Now let's time naiveresampler and Multirate.filt:

julia> @time y = naiveresampler( h, x, 147//160 );
elapsed time: **3.713267311 seconds** (**2361632424** bytes allocated, 5.05% gc time)
julia> resampler = Multirate.FIRFilter( h, ratio );

julia> @time y = Multirate.filt( resampler, x );
elapsed time: **0.056938961 seconds** (**7350144** bytes allocated)

The difference in speed is huge, but not necessarily surprising. Perhaps the most surprising part of this demo is the memory allocation. naiveresampler allocated almost 2.4 GB vs Multirate.filt's 7.4 MB.

Multirate is not heavily optimized numerically speaking, and has much room for improvement, but by using polyphase FIR implementation it is able to only do math on the samples that are kept.

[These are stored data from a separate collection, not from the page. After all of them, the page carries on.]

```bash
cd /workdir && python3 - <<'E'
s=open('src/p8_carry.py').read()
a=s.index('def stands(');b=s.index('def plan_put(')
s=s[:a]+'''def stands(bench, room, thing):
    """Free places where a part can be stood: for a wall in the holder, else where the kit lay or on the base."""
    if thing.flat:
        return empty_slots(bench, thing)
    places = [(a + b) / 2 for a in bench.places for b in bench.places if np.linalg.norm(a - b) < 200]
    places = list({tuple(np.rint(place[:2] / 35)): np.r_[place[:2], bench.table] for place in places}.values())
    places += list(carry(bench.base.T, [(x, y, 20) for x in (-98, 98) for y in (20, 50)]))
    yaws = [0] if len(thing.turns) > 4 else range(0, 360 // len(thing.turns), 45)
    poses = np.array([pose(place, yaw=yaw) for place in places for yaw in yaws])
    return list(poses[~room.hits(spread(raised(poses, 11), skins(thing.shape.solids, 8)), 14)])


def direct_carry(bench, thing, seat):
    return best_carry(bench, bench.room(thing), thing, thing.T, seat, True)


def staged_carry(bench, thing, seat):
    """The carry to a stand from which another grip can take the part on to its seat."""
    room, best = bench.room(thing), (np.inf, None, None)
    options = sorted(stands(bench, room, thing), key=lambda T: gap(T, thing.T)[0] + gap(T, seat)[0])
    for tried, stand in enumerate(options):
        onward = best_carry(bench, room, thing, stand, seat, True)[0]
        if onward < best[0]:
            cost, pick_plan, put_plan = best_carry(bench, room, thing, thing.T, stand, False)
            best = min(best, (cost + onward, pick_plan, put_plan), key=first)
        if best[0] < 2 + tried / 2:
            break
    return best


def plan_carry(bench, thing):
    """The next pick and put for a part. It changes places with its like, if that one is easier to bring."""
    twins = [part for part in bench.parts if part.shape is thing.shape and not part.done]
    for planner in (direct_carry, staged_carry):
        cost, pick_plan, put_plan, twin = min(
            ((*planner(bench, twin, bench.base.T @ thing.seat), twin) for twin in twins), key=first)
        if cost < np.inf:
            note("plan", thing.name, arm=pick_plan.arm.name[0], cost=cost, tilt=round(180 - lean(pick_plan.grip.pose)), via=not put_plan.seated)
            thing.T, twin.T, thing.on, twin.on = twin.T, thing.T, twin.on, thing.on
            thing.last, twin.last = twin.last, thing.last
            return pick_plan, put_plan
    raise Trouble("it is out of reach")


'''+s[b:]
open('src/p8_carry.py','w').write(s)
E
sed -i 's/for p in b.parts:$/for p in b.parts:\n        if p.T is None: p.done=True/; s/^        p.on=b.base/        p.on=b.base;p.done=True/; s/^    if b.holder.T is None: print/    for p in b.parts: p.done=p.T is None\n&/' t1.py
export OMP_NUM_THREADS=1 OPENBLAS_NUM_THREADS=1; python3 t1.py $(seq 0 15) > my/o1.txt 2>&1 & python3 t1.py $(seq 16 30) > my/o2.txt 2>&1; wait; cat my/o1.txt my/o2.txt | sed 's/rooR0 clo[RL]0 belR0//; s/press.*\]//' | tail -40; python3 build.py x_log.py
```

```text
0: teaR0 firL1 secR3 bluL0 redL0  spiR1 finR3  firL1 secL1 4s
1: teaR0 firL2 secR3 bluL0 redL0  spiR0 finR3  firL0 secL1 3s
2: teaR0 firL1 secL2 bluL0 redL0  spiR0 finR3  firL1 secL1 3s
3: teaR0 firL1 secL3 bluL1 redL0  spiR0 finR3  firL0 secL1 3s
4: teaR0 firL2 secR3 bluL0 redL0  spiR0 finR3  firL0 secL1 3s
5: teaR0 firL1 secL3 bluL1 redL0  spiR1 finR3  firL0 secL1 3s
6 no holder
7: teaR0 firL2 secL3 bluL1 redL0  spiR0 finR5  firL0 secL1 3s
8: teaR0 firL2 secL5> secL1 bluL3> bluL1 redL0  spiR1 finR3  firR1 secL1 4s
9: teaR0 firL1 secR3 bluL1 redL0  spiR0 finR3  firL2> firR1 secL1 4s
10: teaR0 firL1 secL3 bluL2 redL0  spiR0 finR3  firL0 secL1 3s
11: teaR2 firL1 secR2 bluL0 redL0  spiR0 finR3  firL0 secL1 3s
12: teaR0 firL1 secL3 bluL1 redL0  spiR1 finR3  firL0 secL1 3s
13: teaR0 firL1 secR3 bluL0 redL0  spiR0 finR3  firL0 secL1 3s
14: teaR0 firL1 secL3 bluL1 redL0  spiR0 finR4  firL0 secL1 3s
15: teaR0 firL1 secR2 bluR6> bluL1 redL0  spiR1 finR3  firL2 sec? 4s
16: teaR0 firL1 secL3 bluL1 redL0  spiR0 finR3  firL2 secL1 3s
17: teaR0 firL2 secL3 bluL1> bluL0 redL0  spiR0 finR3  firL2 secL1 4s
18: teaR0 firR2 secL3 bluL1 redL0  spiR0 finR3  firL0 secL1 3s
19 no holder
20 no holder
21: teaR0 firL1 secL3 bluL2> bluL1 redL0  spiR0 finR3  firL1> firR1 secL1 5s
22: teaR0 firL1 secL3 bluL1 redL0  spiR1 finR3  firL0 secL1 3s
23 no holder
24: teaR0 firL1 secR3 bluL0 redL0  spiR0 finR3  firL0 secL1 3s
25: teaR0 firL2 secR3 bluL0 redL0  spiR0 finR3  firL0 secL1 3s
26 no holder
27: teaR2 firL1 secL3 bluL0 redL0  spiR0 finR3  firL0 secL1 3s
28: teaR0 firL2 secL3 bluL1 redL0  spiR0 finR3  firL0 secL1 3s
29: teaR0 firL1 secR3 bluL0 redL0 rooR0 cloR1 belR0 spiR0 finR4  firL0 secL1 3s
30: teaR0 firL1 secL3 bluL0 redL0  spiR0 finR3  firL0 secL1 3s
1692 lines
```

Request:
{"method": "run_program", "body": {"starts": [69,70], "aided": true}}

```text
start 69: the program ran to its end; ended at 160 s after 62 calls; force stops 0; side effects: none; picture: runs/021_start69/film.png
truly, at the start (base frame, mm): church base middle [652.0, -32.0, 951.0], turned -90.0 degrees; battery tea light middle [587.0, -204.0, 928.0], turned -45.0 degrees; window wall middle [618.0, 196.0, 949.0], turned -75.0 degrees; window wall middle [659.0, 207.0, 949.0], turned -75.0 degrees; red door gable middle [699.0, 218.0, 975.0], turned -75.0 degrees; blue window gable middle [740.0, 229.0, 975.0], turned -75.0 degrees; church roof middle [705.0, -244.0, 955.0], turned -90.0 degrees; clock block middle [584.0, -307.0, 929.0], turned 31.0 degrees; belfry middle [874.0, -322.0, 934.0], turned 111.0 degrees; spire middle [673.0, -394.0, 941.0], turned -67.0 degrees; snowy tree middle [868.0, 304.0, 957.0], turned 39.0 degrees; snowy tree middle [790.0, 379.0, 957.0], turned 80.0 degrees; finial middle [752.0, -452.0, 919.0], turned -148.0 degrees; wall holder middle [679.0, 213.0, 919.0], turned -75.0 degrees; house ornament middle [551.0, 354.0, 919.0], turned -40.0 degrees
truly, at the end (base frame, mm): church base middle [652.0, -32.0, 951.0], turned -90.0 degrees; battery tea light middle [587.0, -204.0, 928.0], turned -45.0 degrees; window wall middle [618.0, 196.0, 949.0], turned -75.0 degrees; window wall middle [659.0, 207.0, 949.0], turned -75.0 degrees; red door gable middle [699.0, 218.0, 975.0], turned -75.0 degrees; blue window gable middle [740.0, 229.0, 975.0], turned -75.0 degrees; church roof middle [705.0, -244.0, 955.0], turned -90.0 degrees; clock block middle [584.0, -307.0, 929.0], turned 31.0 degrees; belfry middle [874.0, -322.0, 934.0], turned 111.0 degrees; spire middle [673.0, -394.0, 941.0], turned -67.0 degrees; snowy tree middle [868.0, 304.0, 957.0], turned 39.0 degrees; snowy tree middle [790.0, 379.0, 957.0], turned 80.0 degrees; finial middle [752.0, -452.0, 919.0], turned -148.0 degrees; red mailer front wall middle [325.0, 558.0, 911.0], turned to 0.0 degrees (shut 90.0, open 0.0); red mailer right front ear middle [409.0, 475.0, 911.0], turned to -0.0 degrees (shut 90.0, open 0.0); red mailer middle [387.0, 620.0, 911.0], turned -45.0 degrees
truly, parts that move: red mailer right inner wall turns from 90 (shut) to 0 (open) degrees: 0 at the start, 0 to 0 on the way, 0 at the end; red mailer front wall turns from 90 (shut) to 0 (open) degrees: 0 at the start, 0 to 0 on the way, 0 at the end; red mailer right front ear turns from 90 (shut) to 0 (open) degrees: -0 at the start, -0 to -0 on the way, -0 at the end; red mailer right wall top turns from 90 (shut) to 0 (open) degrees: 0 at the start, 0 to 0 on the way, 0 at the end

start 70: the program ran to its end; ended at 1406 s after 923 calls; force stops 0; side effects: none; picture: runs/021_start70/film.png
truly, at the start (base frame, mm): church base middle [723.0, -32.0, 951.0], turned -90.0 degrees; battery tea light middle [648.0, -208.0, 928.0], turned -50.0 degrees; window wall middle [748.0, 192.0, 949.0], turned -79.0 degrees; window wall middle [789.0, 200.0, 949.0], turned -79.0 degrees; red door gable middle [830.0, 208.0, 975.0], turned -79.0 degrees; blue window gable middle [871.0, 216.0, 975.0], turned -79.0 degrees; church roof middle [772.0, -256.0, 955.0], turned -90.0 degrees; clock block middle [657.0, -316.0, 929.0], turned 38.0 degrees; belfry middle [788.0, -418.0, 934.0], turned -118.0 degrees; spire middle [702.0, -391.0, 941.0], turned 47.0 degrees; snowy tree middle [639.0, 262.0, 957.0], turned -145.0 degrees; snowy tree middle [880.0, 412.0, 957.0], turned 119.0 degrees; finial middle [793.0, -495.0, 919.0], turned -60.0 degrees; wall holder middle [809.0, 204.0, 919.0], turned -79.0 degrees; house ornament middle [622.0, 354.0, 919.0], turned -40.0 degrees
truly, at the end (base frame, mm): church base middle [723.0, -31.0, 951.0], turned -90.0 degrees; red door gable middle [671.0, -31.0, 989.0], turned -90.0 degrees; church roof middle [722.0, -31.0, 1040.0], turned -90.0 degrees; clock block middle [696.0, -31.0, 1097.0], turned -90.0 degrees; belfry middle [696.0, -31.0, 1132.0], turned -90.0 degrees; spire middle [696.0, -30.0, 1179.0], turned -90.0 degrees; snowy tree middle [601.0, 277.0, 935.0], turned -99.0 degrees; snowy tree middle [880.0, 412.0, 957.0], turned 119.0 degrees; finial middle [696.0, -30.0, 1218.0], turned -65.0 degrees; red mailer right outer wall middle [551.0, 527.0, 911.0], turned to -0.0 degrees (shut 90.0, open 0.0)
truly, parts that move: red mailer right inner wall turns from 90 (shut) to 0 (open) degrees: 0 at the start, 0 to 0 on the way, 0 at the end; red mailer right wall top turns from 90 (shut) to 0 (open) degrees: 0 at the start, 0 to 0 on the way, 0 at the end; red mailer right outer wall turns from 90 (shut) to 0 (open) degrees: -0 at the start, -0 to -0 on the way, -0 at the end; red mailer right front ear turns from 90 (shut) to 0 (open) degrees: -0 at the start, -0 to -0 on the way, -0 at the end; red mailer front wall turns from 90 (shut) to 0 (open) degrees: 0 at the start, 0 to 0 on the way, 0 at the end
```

It doesn't waste cycles multiplying taps by stuffed zeros, and it does not do any multiplications on samples that are thrown out in the decimation process. Despite this, it produces results identical to the naive approach.

One way the code is optimized is that the filter-taps/polyphase-filter-banks are flipped in memory. Many filter routines found on the internet use the literal definition of discrete convolution by moving forward in memory through the input samples, and backwards in memory through the filter taps, or vice versa. Having the coefficients flipped is more friendly to the compiler. In some cases the compiler will emit SIMD instructions to perform multiple multiplications at a time.